Firms want health reform
A survey of Utah small-business owners should erase any doubt that the country needs to reform health care, and reform it now.
Businesses here with two to 100 employees not only rank the cost of medical care — insurance rates in particular — as the single biggest financial impediment in their companies, more than two-thirds of arguably the most free-market-oriented economic sector in the country are demanding comprehensive change, even if it means partnering with state and federal government.
"That's because this very pragmatic, bottom-line oriented core of the economy recognizes that it's going to require partnership of individuals, employers, insurers, health-care providers and yes, government, to fix the system," said John Arensmeyer, founder and chief executive officer of Small Business Majority. The national small-business advocacy group has been targeting health-care reform for four years. The group announced the results of its latest random poll of Utah small businesses at a Wednesday news conference.

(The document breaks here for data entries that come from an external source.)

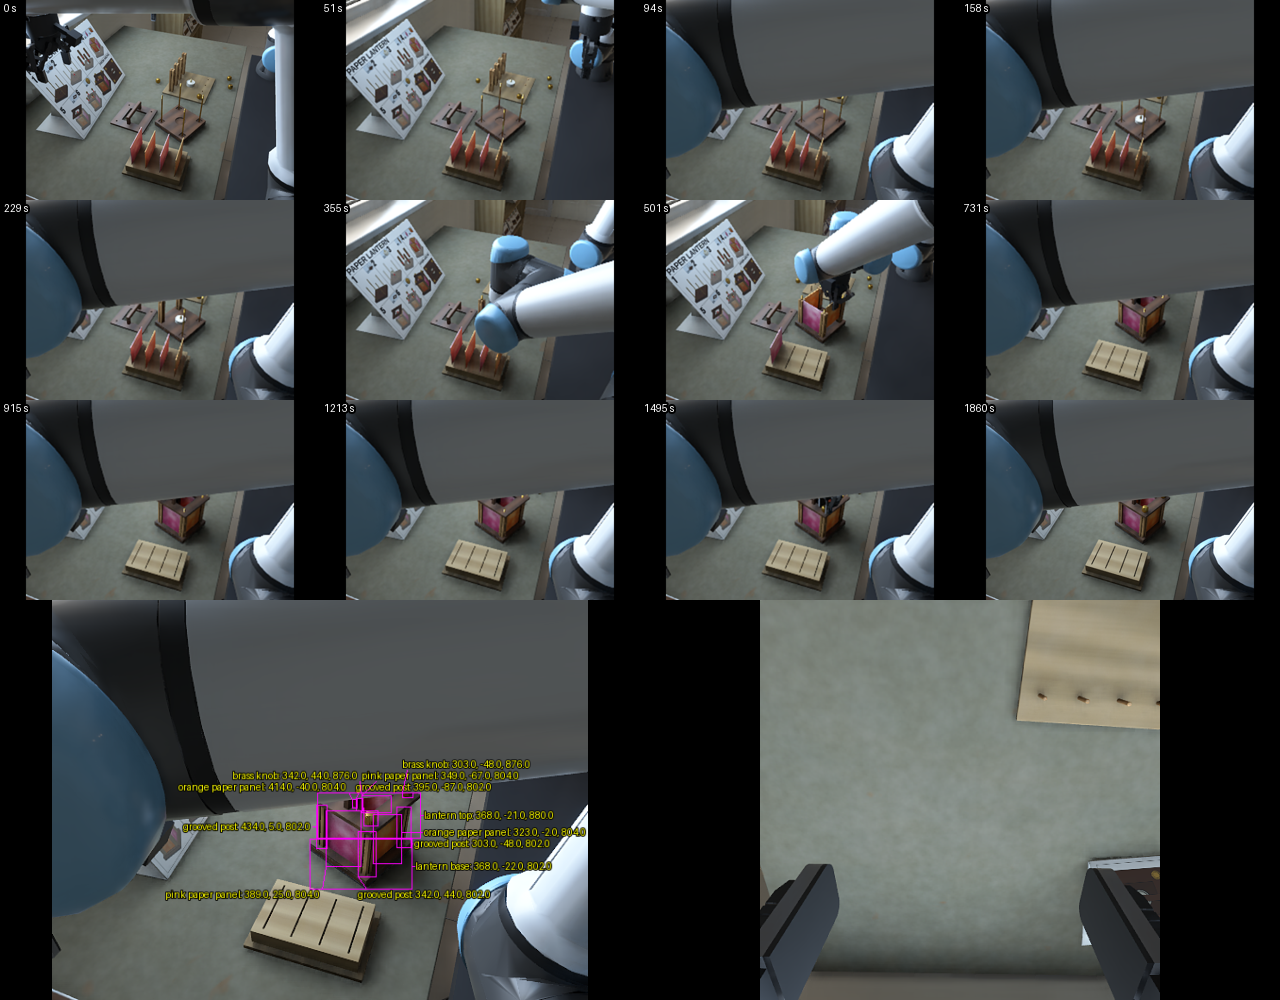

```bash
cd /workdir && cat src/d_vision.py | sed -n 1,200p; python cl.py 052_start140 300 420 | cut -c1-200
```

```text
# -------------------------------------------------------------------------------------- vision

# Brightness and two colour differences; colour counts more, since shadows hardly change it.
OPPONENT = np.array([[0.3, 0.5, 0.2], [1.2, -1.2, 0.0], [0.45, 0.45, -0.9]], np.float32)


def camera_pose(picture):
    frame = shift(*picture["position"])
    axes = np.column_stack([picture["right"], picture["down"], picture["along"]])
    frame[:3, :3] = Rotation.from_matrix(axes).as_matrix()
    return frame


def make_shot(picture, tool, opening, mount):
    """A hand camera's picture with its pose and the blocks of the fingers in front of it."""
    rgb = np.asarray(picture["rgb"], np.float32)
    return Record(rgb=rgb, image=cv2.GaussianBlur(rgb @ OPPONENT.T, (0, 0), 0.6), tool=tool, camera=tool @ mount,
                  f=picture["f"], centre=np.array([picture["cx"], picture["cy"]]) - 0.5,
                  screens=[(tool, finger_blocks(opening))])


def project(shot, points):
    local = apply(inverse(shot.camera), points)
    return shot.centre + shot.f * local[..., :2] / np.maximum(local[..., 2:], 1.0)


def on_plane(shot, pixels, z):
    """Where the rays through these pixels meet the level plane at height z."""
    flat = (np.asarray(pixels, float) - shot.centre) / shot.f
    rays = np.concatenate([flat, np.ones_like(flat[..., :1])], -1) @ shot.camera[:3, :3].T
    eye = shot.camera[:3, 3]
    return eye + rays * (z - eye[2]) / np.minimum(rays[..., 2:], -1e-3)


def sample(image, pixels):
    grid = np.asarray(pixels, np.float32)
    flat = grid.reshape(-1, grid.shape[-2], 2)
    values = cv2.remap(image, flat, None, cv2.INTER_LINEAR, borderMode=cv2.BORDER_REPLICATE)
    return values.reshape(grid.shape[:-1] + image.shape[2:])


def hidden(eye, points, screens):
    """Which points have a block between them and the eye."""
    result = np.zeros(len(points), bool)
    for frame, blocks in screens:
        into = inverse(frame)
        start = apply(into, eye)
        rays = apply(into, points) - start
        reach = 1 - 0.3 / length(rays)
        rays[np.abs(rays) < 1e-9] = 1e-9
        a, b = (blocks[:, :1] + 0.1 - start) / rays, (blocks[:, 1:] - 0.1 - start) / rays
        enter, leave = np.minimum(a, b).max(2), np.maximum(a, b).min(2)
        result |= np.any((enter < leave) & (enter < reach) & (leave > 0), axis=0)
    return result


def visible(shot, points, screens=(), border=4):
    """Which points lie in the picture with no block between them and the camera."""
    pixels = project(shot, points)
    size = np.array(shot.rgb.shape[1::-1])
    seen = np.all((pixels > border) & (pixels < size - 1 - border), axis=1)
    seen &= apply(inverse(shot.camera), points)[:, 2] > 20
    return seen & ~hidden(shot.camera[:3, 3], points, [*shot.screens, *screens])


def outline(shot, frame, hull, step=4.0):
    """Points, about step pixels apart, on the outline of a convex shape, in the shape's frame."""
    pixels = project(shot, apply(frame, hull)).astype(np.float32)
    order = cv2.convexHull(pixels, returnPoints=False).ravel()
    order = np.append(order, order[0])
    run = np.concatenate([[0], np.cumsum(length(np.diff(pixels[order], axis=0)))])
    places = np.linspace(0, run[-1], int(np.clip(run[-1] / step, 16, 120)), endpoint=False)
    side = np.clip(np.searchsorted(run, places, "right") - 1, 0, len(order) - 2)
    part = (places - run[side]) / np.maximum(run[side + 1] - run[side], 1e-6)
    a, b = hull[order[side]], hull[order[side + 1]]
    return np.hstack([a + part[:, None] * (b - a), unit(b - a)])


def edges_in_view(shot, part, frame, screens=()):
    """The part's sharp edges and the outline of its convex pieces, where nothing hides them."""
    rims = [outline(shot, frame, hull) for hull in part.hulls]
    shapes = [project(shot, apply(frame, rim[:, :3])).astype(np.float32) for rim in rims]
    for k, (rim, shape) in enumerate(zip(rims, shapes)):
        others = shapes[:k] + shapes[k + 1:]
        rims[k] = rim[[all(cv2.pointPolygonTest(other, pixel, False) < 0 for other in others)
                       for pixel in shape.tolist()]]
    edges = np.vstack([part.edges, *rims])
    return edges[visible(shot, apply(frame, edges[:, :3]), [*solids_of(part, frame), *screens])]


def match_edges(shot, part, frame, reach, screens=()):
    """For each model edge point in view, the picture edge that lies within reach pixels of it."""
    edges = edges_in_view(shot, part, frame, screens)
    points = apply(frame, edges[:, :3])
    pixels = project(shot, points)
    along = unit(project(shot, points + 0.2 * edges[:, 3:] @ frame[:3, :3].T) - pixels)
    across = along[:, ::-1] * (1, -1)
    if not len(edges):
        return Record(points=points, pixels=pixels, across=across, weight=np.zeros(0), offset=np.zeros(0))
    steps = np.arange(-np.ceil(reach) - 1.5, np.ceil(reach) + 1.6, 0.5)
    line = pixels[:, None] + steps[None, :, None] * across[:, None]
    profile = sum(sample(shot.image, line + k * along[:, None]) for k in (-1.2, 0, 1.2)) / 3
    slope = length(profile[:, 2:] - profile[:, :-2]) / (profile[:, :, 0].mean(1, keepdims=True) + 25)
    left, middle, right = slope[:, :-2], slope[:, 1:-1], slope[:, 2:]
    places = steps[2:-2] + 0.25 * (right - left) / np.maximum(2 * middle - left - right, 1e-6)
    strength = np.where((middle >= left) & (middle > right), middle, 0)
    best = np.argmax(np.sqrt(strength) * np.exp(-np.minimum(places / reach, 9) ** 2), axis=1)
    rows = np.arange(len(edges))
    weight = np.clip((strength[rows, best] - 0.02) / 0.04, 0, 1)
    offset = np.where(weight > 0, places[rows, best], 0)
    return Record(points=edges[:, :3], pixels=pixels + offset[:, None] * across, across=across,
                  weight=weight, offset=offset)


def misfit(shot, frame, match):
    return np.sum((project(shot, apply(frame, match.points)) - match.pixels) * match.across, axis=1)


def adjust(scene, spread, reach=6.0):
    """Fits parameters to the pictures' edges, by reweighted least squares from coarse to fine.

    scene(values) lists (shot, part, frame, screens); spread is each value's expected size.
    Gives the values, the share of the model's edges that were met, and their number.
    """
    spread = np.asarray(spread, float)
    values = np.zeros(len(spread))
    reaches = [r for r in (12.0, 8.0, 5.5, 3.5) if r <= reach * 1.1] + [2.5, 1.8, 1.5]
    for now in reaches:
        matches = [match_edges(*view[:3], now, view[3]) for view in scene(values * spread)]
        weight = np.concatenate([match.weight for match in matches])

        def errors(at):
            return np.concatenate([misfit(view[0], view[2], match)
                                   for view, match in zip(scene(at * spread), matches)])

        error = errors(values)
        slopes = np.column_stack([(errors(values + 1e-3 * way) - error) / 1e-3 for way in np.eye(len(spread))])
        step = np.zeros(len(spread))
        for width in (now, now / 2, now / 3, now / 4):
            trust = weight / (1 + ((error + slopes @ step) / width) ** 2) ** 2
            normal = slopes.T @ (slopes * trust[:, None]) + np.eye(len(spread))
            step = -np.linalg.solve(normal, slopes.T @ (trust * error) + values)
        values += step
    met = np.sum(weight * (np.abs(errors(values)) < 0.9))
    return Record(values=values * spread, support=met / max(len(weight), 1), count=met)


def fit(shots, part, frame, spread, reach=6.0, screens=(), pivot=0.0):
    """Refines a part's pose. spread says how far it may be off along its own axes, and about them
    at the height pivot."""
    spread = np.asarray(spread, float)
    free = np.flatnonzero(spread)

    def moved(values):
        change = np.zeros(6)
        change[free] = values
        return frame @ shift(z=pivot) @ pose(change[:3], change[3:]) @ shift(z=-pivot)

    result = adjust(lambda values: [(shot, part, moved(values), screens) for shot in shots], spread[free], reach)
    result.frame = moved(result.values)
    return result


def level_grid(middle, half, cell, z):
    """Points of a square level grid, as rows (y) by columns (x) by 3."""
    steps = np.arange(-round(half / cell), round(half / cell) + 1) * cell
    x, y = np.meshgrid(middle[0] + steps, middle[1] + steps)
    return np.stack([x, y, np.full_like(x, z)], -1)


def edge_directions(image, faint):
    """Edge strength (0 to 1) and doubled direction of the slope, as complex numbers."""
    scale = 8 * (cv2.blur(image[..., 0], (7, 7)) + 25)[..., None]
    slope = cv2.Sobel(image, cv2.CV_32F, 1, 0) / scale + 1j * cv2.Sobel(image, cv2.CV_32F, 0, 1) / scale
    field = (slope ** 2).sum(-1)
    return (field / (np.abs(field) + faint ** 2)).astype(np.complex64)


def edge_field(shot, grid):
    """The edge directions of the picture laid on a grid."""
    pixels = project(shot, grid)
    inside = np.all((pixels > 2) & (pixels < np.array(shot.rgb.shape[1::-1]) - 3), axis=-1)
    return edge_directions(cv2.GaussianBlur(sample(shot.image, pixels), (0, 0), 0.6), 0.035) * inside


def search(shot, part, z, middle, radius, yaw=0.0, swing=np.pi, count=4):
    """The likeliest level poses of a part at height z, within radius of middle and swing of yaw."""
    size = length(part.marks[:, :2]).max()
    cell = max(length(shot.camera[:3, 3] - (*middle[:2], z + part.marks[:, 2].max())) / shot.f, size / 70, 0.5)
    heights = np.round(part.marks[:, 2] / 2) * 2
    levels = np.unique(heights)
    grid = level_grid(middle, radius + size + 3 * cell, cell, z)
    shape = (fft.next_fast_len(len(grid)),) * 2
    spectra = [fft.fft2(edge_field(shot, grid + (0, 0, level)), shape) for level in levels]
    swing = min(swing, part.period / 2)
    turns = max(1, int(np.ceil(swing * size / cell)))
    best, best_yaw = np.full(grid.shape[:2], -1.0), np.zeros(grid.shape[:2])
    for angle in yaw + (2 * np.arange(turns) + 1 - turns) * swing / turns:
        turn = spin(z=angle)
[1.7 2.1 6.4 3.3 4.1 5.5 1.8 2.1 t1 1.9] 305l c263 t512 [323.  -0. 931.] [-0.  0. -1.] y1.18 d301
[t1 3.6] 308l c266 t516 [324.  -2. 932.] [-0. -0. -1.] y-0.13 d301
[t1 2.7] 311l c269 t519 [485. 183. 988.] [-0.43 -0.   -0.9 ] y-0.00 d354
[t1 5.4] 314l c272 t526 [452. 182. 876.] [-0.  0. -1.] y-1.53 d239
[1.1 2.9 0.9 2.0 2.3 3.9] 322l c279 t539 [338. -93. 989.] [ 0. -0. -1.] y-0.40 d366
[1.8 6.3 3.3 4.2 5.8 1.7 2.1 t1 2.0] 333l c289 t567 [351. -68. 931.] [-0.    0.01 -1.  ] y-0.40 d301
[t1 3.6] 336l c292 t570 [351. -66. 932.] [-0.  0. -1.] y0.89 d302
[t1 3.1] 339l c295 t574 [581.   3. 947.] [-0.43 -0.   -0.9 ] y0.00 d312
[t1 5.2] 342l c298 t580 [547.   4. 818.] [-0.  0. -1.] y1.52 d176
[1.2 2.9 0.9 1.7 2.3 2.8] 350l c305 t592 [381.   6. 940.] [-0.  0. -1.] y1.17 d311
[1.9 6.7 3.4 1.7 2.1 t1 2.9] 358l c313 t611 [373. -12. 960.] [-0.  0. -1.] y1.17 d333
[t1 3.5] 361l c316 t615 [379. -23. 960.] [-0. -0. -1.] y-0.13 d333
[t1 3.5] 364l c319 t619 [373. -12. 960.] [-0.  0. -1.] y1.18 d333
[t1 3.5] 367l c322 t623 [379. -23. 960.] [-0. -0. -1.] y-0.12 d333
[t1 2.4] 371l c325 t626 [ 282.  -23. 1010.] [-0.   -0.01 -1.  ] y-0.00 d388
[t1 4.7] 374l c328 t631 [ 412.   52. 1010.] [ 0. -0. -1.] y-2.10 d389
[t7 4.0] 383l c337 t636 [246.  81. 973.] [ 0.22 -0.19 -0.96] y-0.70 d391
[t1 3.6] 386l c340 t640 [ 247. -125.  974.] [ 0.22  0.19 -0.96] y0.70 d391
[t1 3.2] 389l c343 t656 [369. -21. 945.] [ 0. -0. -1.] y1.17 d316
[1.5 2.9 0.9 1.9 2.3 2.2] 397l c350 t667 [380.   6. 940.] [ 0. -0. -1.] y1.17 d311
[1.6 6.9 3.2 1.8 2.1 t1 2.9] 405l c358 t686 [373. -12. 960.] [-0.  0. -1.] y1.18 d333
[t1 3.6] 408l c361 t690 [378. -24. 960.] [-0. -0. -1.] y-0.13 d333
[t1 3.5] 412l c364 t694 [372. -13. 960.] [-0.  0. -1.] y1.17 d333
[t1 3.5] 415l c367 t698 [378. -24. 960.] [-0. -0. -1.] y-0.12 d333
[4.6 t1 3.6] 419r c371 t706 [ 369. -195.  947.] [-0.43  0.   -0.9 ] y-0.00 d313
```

"Here and nationwide, the soaring cost of care is dictating whether a business expands, limiting new hires and even if someone starts a new business," Arensmeyer told the Deseret News in an interview. "The vast majority of small-business owners here and across the country believe they have not only the financial but the moral imperative to offer medical insurance."
The survey shows unequivocally that small businesses want the state and federal government to be partners in reform, with the federal government establishing standards but building in flexibility that individual businesses and state governments can live with, the survey shows.
Of the 300 business owners polled in June, 49 percent labeled themselves Republican, 14 percent Democrat and 24 percent said they are independent.
The system has become a "behemoth problem" for the economy, even in a state where health-care costs are lower and quality of care is higher than anywhere in the country, said Natalie Gochnour, the Salt Lake Chamber's CEO.
"Reform is no less critical to the long-term strength of business in Utah," she said, adding that businesses that stop offering coverage and employees who lose or don't enroll in a medical-insurance plan save money in the short run but add to the cost of the system over time, creating the "economic behemoth" that health care has become.
Only 40 percent of Utah businesses provide coverage to employees. That's nearly 30 percent fewer than 15 years ago. The decline has pitched sharply downward in the past few years, and chambers of commerce statewide expect the trend to continue as the economy contracts.